The big-ticket buyouts of SonicWALL and other companies have helped push PE activity so far this year to essentially where it was in 2008. PE spending in the first two quarters of 2010 hit $14bn, just a shade under the $16bn we tallied in 2008 but a dramatic rebound over the paltry $2bn we saw in the first half of last year. The seven-fold increase in spending by buyout shops so far in 2010 has vastly outpaced the broad M&A market, which is basically running at twice the spending of the same time in recession-wracked 2009. See our full report on first-half tech M&A activity.

Tech M&A strikes back

Contact: Jarrett Streebin

As we pointed out in a recent webinar, 2010 is shaping up to be a great year for tech M&A. With year-to-date acquisition activity already surpassing last year’s total value and number of deals, it appears as though most companies were just sitting out the storm until it was time to start buying again.

The same trend in M&A can be seen in our annual AlwaysOn study. Each year before the AlwaysOn Summit at Stanford, we do a breakdown on companies that have been selected to the AO Global 250. This year’s uptick was even more pronounced for firms selected by AlwaysOn. The median revenue multiple for AO companies was 5.2, compared with only 1.5 for tech M&A as a whole. This was based on the incredibly high volume of AO companies bought. From August 2009 to early July, there were 37 exits by AO companies, more than in any other 12-month period before. There was also the second-most total spending, with more than $5.6bn spent.

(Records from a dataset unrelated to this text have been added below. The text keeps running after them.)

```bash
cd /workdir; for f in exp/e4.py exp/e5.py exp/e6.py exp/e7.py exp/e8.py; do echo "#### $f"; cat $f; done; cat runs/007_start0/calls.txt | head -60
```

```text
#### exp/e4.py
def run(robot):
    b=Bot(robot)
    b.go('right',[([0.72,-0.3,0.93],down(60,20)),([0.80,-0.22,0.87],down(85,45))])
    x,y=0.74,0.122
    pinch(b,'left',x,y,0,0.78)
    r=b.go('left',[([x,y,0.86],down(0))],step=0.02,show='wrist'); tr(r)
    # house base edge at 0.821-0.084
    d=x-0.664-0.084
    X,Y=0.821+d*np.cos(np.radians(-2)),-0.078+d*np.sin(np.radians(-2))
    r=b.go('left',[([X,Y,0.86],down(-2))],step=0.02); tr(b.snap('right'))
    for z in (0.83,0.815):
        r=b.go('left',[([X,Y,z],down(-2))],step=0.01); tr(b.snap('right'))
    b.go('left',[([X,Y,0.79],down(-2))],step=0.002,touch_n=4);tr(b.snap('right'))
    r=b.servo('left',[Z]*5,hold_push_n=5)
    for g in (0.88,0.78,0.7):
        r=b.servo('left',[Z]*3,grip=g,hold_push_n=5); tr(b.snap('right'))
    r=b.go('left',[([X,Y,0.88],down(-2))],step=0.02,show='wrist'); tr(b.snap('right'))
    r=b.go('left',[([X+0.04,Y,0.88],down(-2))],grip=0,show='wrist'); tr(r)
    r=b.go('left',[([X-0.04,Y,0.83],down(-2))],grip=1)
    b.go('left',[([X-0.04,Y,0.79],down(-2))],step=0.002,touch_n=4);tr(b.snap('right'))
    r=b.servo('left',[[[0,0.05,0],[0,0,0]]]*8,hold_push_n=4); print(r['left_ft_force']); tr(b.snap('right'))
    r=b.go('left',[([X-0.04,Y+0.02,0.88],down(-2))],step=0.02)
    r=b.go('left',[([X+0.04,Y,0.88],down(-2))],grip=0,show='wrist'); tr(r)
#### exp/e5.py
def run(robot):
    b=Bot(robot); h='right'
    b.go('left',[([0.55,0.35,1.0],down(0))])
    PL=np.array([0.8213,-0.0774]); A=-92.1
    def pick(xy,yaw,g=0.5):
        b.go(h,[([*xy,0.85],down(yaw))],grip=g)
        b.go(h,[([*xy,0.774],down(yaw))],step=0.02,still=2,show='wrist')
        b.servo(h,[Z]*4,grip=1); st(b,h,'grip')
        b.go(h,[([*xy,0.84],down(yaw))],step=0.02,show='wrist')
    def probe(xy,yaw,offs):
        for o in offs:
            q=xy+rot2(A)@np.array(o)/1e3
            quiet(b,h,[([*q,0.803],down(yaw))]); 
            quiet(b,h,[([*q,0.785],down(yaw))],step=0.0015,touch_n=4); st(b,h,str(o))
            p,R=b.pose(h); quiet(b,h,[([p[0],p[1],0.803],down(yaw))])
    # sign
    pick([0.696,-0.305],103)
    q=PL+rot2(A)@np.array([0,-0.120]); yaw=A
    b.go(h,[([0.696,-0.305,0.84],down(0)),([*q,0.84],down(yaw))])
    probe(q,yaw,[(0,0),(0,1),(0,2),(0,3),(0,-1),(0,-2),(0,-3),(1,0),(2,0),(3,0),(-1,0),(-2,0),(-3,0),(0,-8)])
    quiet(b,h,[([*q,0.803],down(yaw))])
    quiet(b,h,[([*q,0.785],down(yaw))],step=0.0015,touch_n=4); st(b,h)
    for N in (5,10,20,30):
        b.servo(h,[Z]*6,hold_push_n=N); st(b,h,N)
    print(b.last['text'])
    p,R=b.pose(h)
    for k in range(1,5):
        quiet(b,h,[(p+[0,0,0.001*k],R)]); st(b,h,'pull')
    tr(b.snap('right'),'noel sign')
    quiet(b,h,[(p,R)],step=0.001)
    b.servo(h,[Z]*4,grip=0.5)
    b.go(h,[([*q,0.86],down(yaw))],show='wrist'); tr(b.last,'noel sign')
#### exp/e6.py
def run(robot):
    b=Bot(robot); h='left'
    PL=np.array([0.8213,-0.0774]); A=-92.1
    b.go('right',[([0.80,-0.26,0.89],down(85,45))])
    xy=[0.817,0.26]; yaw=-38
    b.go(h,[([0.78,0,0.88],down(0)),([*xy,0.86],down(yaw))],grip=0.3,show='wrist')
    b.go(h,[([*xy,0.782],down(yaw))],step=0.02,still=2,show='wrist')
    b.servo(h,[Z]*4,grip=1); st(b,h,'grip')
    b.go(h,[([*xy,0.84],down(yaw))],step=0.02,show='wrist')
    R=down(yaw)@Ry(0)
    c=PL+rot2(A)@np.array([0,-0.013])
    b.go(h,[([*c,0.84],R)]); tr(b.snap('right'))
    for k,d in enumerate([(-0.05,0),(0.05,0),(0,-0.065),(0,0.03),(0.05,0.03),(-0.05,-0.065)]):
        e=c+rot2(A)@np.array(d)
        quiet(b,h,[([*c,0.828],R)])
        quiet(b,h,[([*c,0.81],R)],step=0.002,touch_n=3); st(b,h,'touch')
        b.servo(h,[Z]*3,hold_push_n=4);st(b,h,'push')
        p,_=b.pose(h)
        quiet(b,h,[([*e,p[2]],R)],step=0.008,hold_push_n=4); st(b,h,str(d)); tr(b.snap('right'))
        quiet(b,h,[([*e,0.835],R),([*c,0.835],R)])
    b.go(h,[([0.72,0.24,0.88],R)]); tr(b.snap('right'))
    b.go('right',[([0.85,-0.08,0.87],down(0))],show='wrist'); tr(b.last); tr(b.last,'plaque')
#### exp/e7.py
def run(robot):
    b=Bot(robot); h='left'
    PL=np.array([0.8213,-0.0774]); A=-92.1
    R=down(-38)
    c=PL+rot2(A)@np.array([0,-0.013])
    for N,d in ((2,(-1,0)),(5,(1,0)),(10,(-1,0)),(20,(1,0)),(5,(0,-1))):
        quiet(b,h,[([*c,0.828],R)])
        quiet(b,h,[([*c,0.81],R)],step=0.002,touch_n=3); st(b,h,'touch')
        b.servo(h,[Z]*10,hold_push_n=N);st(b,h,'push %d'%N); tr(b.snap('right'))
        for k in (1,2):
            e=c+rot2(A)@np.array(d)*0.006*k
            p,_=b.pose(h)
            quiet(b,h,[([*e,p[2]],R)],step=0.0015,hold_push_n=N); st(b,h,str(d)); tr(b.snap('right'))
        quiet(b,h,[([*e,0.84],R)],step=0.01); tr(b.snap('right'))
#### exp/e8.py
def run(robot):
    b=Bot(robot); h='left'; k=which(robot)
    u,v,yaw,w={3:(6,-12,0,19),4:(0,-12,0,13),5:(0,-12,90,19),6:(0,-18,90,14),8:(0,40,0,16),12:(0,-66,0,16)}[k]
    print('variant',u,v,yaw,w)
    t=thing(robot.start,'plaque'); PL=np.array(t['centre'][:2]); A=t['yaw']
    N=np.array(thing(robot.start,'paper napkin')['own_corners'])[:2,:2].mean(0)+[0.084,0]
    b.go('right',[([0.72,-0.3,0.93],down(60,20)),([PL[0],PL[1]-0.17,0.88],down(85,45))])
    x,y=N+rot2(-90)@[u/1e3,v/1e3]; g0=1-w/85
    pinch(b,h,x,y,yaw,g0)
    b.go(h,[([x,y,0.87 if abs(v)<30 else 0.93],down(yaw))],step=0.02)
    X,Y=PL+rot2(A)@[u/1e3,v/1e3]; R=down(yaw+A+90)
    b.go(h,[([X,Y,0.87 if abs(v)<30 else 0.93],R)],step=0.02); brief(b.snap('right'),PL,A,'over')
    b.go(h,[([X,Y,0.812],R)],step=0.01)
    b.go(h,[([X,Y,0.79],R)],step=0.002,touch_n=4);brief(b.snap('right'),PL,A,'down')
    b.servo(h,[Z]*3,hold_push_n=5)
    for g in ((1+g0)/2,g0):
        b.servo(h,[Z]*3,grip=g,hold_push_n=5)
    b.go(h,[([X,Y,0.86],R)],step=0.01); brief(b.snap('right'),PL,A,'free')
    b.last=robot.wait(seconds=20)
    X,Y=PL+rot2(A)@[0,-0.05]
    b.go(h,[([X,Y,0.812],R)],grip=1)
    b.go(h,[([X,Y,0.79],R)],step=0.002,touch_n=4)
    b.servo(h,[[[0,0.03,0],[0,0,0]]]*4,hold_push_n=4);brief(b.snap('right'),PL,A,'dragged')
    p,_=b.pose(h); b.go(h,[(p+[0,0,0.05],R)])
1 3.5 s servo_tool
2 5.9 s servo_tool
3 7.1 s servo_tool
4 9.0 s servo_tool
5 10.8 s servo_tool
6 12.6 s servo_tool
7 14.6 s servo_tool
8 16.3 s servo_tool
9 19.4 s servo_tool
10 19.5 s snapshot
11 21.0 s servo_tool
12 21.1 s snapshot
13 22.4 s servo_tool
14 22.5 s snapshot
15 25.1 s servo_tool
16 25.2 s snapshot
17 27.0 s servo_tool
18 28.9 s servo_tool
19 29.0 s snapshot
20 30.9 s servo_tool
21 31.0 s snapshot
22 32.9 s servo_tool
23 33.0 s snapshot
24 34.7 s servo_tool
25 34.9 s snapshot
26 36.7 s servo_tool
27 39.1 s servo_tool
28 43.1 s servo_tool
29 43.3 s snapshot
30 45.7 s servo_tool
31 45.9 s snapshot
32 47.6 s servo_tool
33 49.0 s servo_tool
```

Some of the more notable exits were AdMob by Google, Greenplum by EMC and Cast Iron Systems by IBM. Google, EMC and IBM were some of the most acquisitive players this year, with each buying three AO companies. They cast their votes in the most meaningful way – by reaching for their wallets.

Apple maps collision course with Google

Contact: Jarrett Streebin

Marking its second purchase of a mapping company in just nine months, Apple reportedly reached for startup Poly9 Group last week. Not much is known about Quebec City-based Poly9, which makes interactive 3-D software. (And not much can be gleaned from the company’s website, which no longer loads.)

Apple’s latest acquisition comes on the heels of its pickup of Placebase last October. The Los Angeles-based startup, which had been bootstrapped, specialized in maps similar to Google Maps but with more customization. With Poly9, Apple adds 3-D mapping capabilities that are comparable to Google Earth. Currently, Apple phones use Google Maps for mapping – but we can only assume that’s going to change once Apple rolls out these features.

Of course, this is just another area where the two once-friendly tech giants are finding themselves in competition with one another. And it’s not the first time that M&A has figured into the fight. Back in January, after losing the bidding war with Google for mobile advertising startup AdMob, Apple turned around and bought Quattro Wireless. Since then, Apple has rolled out its own mobile advertising platform, iAd. Apple’s expansion into mapping will definitely help its advertising efforts as mobile ads become increasingly targeted to a user’s exact location. With Apple and Google, which each hold some $30bn in cash, both targeting some of the same markets, we suspect they’ll be bumping into each other in future deals as well.